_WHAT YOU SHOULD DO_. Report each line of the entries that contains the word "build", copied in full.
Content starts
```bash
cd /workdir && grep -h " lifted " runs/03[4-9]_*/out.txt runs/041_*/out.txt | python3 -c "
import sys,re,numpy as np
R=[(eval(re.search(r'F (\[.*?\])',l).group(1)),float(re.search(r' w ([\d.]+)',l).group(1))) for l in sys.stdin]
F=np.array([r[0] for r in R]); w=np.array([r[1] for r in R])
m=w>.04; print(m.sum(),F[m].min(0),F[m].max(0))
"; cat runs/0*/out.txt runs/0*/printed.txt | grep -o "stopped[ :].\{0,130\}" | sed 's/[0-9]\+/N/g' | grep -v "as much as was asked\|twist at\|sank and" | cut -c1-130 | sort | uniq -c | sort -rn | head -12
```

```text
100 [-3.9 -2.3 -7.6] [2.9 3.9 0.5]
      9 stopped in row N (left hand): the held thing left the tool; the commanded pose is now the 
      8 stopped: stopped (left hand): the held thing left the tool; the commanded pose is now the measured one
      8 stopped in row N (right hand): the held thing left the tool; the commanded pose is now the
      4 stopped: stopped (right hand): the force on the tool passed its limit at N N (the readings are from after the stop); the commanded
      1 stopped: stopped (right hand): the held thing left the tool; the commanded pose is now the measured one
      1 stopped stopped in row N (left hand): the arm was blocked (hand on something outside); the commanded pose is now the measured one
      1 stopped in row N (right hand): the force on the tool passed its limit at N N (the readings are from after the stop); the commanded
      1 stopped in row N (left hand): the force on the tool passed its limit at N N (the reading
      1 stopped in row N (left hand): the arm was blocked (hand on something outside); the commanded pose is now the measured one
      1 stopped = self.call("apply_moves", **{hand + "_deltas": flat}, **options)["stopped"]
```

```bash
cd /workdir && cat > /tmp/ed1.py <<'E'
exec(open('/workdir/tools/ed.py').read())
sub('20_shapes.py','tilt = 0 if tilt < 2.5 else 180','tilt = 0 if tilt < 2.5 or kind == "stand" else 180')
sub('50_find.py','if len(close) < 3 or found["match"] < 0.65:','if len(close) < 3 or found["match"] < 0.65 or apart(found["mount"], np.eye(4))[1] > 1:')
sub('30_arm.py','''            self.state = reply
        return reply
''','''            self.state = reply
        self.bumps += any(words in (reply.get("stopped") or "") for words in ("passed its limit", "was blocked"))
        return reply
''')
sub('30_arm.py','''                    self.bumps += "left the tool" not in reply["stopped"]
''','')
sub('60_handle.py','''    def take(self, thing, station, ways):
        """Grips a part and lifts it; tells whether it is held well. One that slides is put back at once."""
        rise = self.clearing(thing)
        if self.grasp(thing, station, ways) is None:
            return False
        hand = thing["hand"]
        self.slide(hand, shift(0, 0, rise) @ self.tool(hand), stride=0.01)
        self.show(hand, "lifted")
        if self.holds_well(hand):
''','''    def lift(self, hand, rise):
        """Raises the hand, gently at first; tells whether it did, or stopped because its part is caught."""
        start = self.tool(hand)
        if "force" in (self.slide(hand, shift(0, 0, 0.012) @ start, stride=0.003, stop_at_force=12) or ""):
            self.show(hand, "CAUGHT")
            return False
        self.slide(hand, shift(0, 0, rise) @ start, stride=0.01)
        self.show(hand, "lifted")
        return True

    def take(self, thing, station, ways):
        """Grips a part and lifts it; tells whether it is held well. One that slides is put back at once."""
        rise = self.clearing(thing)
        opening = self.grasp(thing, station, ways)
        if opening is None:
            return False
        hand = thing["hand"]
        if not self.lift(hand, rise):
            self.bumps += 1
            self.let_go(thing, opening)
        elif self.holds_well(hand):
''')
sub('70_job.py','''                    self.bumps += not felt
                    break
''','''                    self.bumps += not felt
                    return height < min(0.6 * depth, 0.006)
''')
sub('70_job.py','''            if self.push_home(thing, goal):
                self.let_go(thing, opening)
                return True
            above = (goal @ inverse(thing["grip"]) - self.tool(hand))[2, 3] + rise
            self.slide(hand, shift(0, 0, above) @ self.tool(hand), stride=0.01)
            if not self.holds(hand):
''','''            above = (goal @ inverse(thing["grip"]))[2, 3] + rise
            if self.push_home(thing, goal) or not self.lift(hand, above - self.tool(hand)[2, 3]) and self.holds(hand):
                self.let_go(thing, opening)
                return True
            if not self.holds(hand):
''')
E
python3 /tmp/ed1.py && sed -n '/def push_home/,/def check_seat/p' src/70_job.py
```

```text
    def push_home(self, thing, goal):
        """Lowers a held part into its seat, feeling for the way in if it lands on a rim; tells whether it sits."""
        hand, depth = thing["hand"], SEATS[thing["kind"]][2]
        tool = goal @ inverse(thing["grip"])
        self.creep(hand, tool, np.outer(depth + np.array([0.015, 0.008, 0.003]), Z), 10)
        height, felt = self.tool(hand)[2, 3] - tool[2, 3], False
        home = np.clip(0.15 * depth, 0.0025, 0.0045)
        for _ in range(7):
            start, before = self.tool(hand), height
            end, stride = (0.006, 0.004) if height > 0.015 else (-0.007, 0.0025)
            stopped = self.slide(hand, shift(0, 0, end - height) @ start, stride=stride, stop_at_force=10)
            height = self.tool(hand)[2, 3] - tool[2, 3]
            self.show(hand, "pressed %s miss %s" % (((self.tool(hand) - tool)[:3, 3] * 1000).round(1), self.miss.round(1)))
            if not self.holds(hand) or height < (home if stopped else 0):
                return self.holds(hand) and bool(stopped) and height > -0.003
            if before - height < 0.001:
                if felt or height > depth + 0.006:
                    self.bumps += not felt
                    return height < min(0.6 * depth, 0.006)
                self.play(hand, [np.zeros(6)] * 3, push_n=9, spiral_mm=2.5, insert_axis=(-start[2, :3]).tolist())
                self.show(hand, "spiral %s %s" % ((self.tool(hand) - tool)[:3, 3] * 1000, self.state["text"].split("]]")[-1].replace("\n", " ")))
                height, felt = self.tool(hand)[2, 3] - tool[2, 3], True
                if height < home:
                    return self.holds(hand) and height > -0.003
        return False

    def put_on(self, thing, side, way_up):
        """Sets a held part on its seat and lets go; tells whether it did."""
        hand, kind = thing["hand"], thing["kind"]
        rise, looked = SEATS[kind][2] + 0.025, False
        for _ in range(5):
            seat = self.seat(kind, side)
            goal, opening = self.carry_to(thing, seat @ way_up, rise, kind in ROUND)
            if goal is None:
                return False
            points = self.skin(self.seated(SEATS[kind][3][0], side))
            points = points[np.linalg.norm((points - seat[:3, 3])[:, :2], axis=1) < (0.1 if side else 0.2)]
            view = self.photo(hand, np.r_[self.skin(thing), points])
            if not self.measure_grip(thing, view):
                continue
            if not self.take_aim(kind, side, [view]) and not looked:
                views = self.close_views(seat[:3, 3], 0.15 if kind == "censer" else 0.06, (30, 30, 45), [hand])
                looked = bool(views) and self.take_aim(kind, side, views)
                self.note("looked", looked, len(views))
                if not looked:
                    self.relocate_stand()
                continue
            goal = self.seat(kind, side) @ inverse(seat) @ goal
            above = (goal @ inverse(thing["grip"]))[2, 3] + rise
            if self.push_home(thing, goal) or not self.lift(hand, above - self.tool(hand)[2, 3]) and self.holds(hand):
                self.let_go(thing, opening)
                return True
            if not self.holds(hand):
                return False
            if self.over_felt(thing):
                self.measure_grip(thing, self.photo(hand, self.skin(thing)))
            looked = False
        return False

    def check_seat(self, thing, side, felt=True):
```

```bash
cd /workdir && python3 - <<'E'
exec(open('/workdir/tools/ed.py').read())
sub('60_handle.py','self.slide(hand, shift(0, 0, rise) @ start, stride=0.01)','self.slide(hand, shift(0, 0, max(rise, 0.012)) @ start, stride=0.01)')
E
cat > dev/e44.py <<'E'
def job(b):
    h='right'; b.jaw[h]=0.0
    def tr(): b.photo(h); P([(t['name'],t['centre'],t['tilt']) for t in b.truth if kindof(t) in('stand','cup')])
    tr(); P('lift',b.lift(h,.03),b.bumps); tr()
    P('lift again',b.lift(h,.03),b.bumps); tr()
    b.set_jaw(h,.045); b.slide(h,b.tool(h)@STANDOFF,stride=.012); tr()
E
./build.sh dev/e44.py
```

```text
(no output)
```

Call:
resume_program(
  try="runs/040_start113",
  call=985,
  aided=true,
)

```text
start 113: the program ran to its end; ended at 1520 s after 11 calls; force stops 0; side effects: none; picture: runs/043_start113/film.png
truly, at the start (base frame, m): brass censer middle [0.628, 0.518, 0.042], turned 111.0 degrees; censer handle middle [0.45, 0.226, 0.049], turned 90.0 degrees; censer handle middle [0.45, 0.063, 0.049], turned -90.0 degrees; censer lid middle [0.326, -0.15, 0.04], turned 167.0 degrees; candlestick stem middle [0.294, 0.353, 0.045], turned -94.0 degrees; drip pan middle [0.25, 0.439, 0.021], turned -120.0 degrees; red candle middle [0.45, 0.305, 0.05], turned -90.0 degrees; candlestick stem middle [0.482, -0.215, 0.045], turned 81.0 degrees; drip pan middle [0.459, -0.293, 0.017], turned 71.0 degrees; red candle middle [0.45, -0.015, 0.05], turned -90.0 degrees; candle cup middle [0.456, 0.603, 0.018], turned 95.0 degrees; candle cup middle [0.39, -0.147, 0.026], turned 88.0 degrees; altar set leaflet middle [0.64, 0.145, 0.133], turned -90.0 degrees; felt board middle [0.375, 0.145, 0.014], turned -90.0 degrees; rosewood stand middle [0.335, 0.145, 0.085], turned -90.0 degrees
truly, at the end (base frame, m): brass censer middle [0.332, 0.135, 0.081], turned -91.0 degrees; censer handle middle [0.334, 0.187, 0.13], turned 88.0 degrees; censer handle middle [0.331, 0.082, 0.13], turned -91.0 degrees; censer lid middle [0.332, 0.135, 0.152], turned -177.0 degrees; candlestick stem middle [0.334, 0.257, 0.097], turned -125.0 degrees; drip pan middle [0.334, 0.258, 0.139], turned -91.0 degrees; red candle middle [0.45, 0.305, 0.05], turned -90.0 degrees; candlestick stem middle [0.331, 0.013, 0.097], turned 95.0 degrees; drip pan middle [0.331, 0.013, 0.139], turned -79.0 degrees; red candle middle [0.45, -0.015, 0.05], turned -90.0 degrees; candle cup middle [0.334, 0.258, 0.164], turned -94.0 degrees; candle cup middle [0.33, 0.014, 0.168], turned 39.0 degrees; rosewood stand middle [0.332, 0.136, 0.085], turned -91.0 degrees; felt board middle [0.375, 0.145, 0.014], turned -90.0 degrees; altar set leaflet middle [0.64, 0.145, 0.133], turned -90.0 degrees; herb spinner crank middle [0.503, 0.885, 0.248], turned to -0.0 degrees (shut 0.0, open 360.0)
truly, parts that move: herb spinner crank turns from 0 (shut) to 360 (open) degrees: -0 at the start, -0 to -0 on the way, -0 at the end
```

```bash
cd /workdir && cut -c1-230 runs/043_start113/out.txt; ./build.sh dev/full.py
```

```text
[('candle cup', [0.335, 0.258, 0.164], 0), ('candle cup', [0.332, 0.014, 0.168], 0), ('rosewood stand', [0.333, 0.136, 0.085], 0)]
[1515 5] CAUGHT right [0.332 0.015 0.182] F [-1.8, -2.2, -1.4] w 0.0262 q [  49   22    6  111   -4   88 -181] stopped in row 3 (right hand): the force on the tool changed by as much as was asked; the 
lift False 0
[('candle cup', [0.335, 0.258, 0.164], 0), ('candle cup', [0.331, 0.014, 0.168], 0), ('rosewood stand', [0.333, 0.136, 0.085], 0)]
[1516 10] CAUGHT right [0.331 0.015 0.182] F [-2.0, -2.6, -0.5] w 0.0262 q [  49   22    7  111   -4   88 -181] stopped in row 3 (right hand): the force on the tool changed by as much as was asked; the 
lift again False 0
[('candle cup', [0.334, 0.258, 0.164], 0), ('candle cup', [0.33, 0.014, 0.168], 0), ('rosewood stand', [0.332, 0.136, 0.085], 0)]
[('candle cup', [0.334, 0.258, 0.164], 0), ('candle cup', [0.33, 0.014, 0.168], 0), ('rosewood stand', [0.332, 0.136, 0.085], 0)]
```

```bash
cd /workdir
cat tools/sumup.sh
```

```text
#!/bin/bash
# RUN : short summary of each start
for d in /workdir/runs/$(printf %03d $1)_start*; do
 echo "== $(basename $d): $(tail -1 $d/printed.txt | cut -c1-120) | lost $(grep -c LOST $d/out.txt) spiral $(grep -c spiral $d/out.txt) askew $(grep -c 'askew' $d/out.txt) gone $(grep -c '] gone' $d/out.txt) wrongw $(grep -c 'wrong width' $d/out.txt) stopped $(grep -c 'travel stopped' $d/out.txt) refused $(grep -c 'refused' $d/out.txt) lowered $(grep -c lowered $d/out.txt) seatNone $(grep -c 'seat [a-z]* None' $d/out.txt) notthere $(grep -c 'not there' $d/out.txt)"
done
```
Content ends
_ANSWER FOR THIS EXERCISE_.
./build.sh dev/e44.py
cd /workdir && cut -c1-230 runs/043_start113/out.txt; ./build.sh dev/full.py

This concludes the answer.